İkinci olarak o günkü toplumun taassuptan uzak olduğunu gösterir. İzmir’in en büyük camiinin imamının musikiyle haşır neşir olması yadırganmamıştır. Üstelik Rakım Hoca sadece dini musiki alanında kalmamıştır. Eserlerinin çoğu dindışı türdedir. Bu rahat din anlayışını besleyen kaynak tasavvufi idi. Sadece şekilden ibaret olmayan, sevgi ve şefkat ağırlıklı din telakkisi, tekke çevrelerinde daha çok hayat bulmuştu.

MEVLEVİLİĞİ

İzmir Mevlevihanesi’nin en meşhur şeyhi Nureddin Efendi Rakım Elkutlu’nun dayısıdır. O ilk manevi eğitimini böyle bir çevreden almıştı. Musiki ile haşır neşir olmasında bu Mevlevihanenin etkisi büyük olmalıdır.

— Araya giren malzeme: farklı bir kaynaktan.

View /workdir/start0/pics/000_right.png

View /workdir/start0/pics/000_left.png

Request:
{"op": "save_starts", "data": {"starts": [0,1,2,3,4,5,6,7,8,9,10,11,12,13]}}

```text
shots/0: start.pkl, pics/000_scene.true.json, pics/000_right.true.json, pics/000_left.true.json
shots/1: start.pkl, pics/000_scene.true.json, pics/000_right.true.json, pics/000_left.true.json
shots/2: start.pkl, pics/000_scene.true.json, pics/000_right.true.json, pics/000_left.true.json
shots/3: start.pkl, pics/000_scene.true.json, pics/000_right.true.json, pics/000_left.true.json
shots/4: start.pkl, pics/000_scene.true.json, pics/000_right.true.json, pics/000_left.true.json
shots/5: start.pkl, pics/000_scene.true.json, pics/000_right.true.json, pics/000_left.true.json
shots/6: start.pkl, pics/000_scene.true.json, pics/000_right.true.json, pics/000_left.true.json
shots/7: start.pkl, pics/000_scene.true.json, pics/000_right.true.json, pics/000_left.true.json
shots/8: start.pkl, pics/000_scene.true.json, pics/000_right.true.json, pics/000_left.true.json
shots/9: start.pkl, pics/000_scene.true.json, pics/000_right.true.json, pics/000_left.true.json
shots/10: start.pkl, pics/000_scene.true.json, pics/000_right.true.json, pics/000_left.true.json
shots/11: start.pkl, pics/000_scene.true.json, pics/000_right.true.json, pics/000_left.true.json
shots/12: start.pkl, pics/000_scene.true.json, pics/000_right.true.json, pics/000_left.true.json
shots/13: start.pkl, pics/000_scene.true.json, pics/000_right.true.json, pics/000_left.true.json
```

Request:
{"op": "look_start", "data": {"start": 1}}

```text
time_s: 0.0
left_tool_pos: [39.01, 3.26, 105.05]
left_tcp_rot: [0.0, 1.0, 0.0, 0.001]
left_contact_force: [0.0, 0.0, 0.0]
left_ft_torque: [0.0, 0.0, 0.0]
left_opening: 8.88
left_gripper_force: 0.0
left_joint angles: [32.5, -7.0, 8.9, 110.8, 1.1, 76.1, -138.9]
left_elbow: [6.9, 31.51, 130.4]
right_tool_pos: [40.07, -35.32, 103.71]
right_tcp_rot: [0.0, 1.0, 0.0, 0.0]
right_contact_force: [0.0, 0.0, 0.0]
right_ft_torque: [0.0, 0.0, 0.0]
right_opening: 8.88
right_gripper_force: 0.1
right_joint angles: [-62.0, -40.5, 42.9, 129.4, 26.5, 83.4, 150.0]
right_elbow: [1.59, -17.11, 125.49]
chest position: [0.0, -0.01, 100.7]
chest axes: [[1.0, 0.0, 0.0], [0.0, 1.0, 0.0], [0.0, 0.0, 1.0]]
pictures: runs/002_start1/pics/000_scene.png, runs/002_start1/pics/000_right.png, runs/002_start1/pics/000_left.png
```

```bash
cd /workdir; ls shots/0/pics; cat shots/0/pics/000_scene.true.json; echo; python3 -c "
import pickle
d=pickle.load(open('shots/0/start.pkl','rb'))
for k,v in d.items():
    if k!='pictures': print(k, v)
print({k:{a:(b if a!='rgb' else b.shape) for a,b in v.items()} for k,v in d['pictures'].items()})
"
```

İzmir Mevlevihanesi de 19. yüzyılda ve 20. asrın başlarında bu şehrin musiki faaliyetlerinin merkezi durumundaydı. Neyzen Tevfik de (1879-1953) bu kurumda yetişti.

Rakım Elkutlu na’thanlık ve kudümzen başılıktan başka, bir süre İzmir Mevlevihanesi şeyh vekilliğinde bulundu. Nureddin Efendi vefat edince 1920’lerde yerine oğlu Mehmet Celaleddin postnişin oldu. Henüz 13-14 yaşlarında olduğu için, Rakım Elkutlu birkaç yıl şeyh naipliği vazifesini yürüttü.

Ayrıca Beyler sokağında bulunan Rifai dergahının şeyhliğini tedvirle görevlendirildiği bilinmektedir. Bütün bunlar Rakım Elkutlu’nun ehliyetli ve dini-tasavvufi muhitlerde saygın bir yeri olduğunu gösterir.

İlk yorum yapan olun

Bir yanıt bırakın

E-posta hesabınız yayımlanmayacak.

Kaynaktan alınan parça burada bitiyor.